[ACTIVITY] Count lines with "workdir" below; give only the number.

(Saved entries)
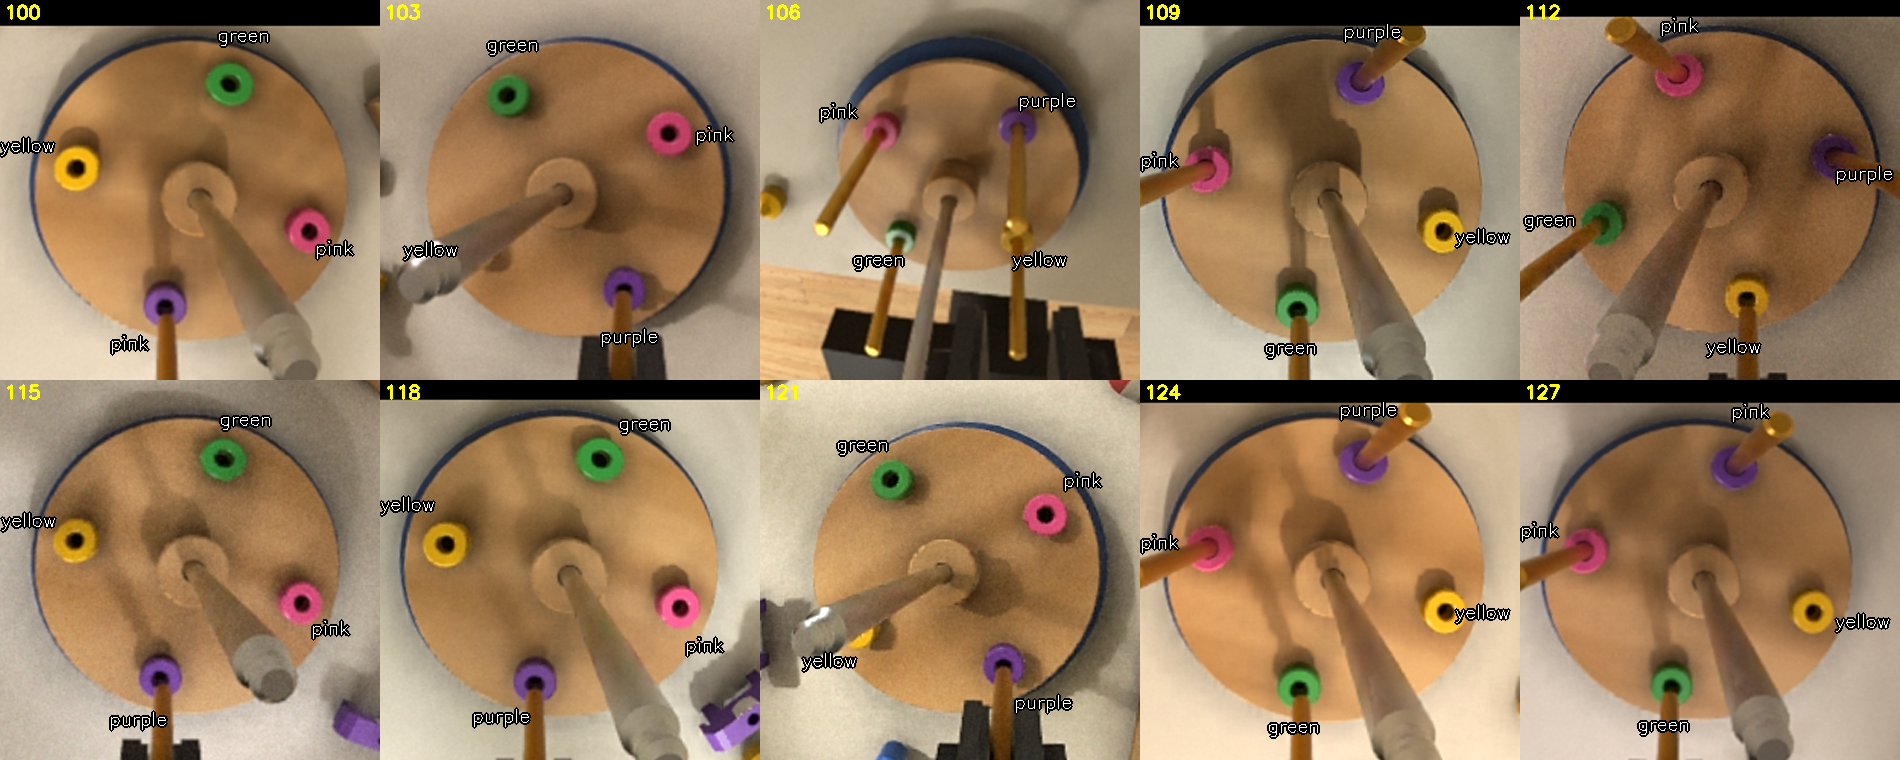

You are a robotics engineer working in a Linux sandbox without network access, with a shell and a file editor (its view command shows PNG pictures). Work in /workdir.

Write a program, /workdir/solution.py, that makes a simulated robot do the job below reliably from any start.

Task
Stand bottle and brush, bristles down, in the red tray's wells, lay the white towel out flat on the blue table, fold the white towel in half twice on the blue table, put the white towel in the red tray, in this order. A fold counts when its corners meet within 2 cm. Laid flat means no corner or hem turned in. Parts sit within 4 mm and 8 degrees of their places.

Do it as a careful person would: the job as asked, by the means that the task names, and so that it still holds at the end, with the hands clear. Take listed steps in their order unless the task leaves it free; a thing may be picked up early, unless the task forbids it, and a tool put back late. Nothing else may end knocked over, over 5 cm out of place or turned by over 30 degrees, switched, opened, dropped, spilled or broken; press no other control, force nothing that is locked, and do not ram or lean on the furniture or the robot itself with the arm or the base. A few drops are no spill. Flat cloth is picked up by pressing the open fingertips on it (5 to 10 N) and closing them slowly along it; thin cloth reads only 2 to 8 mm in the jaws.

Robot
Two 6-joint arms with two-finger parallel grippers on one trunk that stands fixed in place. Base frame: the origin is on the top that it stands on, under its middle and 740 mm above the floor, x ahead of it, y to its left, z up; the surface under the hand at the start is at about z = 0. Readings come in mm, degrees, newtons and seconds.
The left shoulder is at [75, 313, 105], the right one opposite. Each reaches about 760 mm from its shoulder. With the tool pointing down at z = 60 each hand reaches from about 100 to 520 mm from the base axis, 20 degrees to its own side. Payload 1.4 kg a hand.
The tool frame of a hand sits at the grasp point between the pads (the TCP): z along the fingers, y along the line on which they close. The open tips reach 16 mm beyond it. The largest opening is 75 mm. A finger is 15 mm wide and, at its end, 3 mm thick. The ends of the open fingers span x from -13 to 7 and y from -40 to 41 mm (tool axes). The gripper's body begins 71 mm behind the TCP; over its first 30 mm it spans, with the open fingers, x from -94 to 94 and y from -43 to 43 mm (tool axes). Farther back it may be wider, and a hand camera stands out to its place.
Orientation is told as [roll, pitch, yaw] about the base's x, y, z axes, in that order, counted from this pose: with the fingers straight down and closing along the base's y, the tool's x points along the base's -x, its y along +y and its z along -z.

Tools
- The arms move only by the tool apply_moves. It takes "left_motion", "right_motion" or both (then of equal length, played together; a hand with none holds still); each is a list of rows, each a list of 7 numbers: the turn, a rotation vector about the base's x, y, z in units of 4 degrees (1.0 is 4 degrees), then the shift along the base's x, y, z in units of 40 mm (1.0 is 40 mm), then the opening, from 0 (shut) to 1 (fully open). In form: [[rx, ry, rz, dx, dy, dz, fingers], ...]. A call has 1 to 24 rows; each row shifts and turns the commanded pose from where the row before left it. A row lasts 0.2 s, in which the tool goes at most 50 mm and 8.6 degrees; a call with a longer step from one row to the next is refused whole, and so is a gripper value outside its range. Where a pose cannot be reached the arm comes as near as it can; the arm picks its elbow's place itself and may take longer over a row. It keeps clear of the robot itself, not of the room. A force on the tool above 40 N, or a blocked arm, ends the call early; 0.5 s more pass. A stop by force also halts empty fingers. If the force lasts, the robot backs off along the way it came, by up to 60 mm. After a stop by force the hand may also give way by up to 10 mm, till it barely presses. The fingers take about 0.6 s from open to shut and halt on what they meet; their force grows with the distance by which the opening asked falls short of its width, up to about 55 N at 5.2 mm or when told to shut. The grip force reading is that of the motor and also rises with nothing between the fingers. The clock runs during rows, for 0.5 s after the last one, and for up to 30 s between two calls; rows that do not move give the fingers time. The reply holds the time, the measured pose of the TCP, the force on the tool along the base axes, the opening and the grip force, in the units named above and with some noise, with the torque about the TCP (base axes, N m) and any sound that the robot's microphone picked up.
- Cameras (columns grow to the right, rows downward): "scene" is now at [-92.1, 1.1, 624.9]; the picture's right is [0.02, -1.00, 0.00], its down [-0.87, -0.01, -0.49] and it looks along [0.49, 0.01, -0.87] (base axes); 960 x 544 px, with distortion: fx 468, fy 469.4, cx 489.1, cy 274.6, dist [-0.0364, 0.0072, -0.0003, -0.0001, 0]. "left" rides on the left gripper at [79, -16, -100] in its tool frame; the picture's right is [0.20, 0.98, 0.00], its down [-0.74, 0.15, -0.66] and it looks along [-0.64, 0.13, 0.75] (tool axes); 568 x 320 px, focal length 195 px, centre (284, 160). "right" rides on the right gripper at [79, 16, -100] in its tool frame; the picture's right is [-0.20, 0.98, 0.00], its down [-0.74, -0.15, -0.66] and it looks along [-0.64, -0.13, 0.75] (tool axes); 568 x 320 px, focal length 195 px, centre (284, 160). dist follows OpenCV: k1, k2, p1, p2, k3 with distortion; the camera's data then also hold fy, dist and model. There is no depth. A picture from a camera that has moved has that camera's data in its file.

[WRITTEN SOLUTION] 2